Image 3 (woschie): What would these guys say, if everything they caught was a handful of fish oil caps? "Look! I have caught the best part of the fish. lucky me, so I don't have to take it, squeeze it and bath it in all sorts of chemicals to separate the good fats from the bad protein I would then have to process to fish meal!"
In the end, it all comes, as so often, by the way, back to two very common motifs here at the SuppVersity motif A which I have already implied in one of the subheadings is the simple truth that what has been show to work for the obese type II diabetic does not necessarily work for a healthy human being, let alone such an extraordinary specimen as you are ;-) And that does in fact segue perfectly into motif B which revolves around the notion of balance and is basically the foundation of my repetitive advice to always prefer real foods over supplements, where the latter is possible - and contrary to creatine of which even a meal-loving carnivore like myself could never get enough from his diet to see any of the scientifically well-established benefits, eating fish spending a couple of extra-bucks on grass-fed beef from time to time and simply avoiding the omega-6 laden vegetable oils will make the use of those nasty fish oil caps obsolete, anyways.

References:
  1. Ayre KJ, Hulbert AJ. Dietary fatty acid profile affects endurance in rats. Lipids. 1997 Dec;32(12):1265-70.
  2. Dijkstra SC, Brouwer IA, van Rooij FJ, Hofman A, Witteman JC, Geleijnse JM. Intake of very long chain n-3 fatty acids from fish and the incidence of heart failure: the Rotterdam Study. Eur J Heart Fail. 2009 Oct;11(10):922-8.

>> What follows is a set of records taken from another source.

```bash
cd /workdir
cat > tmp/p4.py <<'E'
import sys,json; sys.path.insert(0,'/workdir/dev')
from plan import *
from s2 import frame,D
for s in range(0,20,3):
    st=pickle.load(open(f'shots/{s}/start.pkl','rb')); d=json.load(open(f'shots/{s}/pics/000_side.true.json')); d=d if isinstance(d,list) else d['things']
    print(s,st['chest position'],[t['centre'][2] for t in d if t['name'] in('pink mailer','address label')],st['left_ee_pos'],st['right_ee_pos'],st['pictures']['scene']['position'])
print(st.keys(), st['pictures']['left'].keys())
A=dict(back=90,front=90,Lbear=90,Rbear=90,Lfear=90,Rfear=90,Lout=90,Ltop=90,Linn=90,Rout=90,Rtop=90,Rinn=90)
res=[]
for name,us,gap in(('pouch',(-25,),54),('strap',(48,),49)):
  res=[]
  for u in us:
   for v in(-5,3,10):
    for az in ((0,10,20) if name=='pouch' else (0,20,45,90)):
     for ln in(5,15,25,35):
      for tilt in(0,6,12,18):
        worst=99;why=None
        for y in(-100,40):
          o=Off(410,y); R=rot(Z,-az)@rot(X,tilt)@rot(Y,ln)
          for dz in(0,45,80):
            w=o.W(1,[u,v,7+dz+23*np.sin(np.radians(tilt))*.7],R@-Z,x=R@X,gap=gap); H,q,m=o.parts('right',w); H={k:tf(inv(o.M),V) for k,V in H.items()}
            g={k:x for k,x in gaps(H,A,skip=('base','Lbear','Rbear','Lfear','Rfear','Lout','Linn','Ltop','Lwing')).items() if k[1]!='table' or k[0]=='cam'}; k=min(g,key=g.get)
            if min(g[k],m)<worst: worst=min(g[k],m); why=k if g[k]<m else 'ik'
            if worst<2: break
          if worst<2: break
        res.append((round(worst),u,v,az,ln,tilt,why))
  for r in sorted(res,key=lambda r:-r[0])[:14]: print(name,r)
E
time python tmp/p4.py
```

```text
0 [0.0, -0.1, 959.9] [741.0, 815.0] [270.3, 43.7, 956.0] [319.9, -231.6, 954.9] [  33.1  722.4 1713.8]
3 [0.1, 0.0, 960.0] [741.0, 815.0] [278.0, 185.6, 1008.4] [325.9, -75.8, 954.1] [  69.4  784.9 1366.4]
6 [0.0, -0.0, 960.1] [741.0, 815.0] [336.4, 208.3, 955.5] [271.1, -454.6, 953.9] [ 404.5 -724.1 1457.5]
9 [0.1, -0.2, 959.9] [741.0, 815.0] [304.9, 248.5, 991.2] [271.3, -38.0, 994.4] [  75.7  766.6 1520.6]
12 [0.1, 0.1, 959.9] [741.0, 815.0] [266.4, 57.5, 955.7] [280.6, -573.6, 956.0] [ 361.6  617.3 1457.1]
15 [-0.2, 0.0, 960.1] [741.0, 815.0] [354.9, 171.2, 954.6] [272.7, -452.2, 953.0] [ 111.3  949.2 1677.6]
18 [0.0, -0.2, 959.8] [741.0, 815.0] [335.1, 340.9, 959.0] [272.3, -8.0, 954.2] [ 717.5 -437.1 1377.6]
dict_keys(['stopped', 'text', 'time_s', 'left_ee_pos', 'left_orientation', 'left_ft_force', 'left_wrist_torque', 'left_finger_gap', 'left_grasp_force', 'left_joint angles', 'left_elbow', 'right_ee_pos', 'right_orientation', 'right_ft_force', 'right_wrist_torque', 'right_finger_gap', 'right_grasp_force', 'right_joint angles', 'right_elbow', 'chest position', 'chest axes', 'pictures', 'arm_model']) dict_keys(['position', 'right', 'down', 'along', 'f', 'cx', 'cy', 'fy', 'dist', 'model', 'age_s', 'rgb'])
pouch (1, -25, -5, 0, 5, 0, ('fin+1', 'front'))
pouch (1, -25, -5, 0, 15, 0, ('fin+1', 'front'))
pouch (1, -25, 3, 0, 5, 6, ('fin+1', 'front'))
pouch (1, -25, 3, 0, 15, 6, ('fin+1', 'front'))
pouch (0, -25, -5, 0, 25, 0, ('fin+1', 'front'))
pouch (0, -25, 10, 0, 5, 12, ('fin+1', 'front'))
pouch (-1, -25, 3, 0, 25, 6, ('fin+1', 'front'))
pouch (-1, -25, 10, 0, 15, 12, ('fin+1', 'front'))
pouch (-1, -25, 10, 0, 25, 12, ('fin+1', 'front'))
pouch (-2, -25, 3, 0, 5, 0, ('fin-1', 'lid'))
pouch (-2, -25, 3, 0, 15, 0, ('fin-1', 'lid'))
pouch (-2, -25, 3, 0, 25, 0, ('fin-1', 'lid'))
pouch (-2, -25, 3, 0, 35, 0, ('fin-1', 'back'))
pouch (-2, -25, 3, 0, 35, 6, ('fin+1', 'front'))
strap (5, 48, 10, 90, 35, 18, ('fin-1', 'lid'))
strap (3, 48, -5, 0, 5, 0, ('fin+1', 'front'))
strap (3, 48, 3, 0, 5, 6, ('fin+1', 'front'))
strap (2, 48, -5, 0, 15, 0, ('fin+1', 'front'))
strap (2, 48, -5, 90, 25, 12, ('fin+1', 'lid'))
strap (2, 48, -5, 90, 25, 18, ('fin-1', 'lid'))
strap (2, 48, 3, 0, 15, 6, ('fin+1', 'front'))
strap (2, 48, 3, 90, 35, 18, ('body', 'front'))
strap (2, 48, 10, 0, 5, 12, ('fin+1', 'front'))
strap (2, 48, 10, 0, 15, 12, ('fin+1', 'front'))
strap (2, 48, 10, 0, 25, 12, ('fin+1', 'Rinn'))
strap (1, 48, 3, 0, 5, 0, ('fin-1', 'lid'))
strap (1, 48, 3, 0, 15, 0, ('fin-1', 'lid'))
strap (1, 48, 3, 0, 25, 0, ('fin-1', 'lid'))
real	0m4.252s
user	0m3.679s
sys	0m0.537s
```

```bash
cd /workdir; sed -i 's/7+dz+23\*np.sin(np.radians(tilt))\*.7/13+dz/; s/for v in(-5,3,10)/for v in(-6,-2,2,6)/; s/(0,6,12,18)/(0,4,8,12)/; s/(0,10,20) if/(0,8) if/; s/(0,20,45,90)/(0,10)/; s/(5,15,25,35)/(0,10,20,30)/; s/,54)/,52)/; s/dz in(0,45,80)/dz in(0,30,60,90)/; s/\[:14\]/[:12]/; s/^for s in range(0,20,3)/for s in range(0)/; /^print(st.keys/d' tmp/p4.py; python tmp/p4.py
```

  3. Filaire E, Massart A, Portier H, Rouveix M, Rosado F, Bage AS, Gobert M, Durand D. Effect of 6 Weeks of n-3 fatty-acid supplementation on oxidative stress in Judo athletes. Int J Sport Nutr Exerc Metab. 2010 Dec;20(6):496-506.
  4. Khalid AM, Hafstad AD, Larsen TS, Severson DL, Boardman N, Hagve M, Berge RK, Aasum E. Cardioprotective effect of the PPAR ligand tetradecylthioacetic acid in type 2 diabetic mice. Am J Physiol Heart Circ Physiol. 2011 Jun;300(6):H2116-22. Epub 2011 Mar 18.
  5. Knuuti J, Bengel FM. Technology and guidelines: Positron emission tomography and molecular imaging. Heart 2008;94:3 360-367
  6. Nodari S, Triggiani M, Campia U, Manerba A, Milesi G, Cesana BM, Gheorghiade M: Dei Cas L: Effects of n-3 polyunsaturated fatty acids on left ventricular function and functional capacity in patients with dilated cardiomyopathy. J Am Coll Cardiol 2011, 57:870–879.
  7. Strand E, Bjørndal B, Nygård O, Burri L, Berge C, Bohov P, Christensen BJ, Berge K, Wergedahl H, Viste A, Berge RK. Long-term treatment with the pan-PPAR agonist tetradecylthioacetic acid or fish oil is associated with increased cardiac content of n-3 fatty acids in rat. Lipids Health Dis. 2012 Jun 27;11(1):82.
  8. Vigerust NF, Cacabelos D, Burri L, Berge K, Wergedahl H, Christensen B, Portero-Otin M, Viste A, Pamplona R, Berge RK, Bjørndal B. Fish oil and 3-thia fatty acid have additive effects on lipid metabolism but antagonistic effects on oxidative damage when fed to rats for 50 weeks. J Nutr Biochem. 2012 Jan 3.